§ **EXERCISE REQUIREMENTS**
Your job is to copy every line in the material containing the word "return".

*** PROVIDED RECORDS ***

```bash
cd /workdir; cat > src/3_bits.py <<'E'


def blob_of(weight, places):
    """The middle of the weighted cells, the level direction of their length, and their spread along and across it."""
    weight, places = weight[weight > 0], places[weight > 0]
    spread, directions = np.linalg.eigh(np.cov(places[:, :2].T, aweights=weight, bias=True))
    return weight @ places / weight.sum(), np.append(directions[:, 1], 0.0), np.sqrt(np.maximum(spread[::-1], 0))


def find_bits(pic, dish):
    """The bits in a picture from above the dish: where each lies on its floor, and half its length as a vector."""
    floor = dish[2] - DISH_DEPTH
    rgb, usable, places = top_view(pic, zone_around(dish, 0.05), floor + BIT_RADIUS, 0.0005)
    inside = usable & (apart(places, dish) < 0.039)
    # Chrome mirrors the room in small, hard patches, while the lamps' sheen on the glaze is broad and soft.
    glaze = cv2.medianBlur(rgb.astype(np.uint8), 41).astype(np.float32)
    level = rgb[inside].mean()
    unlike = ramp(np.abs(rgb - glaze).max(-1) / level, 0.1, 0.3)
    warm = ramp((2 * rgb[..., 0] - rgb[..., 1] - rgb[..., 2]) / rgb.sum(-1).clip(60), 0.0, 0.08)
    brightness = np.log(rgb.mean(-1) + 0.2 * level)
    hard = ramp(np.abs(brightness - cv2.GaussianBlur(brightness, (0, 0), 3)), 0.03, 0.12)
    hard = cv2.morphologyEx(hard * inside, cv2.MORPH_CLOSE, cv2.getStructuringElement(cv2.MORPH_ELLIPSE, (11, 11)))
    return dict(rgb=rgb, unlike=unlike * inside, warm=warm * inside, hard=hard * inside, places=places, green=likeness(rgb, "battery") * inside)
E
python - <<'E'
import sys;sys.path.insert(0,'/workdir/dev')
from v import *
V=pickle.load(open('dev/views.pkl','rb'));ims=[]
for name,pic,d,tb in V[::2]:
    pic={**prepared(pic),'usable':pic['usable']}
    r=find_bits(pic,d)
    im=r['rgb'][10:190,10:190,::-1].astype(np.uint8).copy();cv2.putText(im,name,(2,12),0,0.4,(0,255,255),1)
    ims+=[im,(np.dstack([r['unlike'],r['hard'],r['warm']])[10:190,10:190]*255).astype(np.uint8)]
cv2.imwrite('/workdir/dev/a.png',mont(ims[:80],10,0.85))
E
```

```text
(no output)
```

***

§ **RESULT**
    return weight @ places / weight.sum(), np.append(directions[:, 1], 0.0), np.sqrt(np.maximum(spread[::-1], 0))
    return dict(rgb=rgb, unlike=unlike * inside, warm=warm * inside, hard=hard * inside, places=places, green=likeness(rgb, "battery") * inside)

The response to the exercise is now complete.